Karlin Lillington: Transatlantic data transfers ‘are critical to enabling the $7.1 trillion EU-US economic relationship’

Austrian lawyer Max Schrems has taken cases against Facebook and Ireland about the legality of data transfers between the EU and the United States.
Austrian lawyer Max Schrems has taken cases against Facebook and Ireland about the legality of data transfers between the EU and the United States.

On Friday, US president Joe Biden signed an executive order that outlines new steps the United States will take to accommodate European Union data protection laws, to re-establish formal arrangements for transatlantic data transfers. But the executive order is unlikely to be enough to secure the new EU-US Digital Privacy Framework (DPF) agreement, which requires sturdier actions down the line.

Transatlantic data transfers “are critical to enabling the $7.1 trillion EU-US economic relationship”, according to the White House’s briefing document. And yet, for years, neither the EU nor the US, or most businesses, for that matter, have chosen to take transatlantic data protection seriously. Instead, most chose to believe weak and faffy forms of self- or semi-regulation would endure.

Then, those assumptions met legal reality.
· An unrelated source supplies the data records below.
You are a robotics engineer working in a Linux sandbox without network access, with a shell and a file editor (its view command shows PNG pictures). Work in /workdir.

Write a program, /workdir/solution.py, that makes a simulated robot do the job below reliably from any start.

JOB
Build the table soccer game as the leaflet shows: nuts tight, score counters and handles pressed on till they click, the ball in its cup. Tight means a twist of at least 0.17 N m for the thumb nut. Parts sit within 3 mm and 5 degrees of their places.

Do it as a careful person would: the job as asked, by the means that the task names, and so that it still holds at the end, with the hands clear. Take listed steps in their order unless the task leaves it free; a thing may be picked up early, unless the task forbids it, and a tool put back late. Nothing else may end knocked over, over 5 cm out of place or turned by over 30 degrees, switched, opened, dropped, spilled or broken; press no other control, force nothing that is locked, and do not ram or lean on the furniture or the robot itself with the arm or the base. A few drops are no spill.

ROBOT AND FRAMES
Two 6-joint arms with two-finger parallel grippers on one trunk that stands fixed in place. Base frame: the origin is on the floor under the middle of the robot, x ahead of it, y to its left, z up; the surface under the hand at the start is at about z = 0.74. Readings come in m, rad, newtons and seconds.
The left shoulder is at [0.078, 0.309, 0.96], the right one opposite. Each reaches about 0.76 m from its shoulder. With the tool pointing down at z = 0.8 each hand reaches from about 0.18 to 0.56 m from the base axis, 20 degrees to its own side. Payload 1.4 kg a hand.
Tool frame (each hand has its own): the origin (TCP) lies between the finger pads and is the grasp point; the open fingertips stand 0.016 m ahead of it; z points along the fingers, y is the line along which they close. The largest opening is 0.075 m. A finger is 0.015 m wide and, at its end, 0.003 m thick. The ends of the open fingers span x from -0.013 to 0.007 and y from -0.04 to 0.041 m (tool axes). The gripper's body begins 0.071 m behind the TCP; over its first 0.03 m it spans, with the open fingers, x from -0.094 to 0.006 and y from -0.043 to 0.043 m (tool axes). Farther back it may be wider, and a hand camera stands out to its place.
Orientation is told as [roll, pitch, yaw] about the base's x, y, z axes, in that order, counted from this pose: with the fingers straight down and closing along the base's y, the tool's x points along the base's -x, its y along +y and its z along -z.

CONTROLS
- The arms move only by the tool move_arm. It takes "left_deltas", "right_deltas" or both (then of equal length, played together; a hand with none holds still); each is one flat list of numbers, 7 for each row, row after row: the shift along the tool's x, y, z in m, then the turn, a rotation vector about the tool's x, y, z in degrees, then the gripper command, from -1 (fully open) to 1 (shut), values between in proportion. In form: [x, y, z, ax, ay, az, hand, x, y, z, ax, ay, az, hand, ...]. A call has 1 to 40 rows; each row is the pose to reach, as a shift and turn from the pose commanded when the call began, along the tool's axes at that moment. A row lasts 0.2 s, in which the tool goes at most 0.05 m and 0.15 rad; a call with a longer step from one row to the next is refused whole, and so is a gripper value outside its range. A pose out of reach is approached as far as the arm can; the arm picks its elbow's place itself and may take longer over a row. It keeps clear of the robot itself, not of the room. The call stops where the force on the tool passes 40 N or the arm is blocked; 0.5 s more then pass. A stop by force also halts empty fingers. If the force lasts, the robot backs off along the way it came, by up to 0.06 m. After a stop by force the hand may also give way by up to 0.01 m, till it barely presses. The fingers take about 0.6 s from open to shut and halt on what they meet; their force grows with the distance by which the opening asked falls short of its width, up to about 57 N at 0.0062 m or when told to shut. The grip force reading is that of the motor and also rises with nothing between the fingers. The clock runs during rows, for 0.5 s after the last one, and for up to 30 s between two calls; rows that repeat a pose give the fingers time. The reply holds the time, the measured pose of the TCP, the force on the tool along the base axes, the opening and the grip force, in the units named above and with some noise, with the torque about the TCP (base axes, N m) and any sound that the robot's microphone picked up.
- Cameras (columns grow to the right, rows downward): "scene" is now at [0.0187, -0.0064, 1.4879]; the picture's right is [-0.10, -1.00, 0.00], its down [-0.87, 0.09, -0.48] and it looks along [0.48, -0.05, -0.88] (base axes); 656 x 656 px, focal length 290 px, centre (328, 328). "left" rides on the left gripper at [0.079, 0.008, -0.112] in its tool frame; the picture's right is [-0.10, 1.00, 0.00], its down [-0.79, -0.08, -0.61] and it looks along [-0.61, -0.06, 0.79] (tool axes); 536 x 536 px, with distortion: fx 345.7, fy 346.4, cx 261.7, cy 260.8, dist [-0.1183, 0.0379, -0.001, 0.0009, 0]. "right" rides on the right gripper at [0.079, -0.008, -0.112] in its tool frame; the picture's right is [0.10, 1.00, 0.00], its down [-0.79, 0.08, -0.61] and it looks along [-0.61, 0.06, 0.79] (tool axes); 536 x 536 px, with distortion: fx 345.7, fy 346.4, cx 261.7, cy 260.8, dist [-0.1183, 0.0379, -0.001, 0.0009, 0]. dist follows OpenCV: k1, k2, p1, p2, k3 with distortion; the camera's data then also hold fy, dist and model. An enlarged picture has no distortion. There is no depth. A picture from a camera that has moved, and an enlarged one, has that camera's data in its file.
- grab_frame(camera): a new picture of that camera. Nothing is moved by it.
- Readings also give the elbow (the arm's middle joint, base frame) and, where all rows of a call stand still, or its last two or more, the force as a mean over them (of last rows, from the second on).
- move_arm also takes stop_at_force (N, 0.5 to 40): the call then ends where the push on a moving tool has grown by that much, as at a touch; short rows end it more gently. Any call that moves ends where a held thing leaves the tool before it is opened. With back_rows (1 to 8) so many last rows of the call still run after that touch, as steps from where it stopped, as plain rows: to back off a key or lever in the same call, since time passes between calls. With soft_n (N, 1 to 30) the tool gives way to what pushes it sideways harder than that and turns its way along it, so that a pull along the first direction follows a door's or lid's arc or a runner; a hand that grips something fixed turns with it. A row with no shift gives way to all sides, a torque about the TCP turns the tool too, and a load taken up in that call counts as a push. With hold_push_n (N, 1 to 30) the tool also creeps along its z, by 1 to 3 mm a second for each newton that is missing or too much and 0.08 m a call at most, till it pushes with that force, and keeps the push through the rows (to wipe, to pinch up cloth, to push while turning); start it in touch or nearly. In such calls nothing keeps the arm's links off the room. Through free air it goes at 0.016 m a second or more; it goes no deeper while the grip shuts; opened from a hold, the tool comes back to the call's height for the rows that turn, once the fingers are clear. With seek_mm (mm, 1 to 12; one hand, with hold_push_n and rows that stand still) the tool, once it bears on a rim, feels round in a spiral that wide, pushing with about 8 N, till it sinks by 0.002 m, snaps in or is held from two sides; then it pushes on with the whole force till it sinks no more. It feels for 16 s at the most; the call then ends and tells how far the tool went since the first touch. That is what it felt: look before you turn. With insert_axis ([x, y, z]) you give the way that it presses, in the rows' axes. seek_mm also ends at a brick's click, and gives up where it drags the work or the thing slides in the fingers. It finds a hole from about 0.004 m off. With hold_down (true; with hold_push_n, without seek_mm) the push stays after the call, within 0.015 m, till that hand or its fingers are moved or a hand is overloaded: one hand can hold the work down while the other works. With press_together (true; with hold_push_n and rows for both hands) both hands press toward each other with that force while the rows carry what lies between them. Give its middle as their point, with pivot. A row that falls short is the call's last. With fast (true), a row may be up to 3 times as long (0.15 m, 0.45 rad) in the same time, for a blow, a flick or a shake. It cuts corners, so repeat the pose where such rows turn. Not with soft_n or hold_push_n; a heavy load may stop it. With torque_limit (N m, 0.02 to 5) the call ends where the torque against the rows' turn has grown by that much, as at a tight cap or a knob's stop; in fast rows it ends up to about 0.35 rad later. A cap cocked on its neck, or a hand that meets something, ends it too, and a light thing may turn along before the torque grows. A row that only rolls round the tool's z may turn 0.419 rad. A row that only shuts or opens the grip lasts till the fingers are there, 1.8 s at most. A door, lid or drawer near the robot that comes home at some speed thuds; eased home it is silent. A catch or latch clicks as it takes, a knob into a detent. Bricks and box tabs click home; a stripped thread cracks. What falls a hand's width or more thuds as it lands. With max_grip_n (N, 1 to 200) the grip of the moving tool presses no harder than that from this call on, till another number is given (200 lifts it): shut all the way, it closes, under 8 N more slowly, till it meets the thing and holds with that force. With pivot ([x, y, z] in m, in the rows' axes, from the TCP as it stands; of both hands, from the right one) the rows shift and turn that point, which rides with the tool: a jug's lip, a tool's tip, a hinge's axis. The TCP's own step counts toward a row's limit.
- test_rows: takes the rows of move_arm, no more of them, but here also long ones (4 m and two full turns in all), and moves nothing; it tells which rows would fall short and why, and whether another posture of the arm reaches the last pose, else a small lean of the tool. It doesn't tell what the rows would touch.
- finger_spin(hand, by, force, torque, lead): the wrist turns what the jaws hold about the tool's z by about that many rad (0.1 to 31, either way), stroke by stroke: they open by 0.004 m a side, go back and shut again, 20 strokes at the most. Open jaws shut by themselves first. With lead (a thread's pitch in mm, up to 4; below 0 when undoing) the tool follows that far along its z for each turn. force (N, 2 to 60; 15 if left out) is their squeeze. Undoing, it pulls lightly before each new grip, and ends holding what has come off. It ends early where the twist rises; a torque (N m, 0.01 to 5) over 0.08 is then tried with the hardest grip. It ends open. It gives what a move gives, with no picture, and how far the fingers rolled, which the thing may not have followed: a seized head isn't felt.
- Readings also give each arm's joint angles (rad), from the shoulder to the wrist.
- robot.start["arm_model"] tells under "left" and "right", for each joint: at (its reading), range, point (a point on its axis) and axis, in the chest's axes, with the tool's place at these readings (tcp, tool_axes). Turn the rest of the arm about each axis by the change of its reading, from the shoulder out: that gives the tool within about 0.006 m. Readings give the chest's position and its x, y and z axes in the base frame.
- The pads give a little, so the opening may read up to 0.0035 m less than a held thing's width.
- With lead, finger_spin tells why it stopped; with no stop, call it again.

Two previous transatlantic agreements for data transfer – Safe Harbour and the Privacy Shield – were invalidated in succession by the Court of Justice of the European Union (CJEU), the side-outcomes (but in actual fact, the most significant) of two data privacy and protection cases Austrian lawyer Max Schrems has taken against Facebook in Ireland.

In both cases, the CJEU stated that the way in which US surveillance agencies operate in the US – indiscriminately collecting bulk data, using a secretive court, having few accountability or transparency obligations, and lacking redress mechanisms – was incompatible with the EU’s General Data Protection Regulation (GDPR) and other EU rights, thus failing to adequately protect European data transferred to the US.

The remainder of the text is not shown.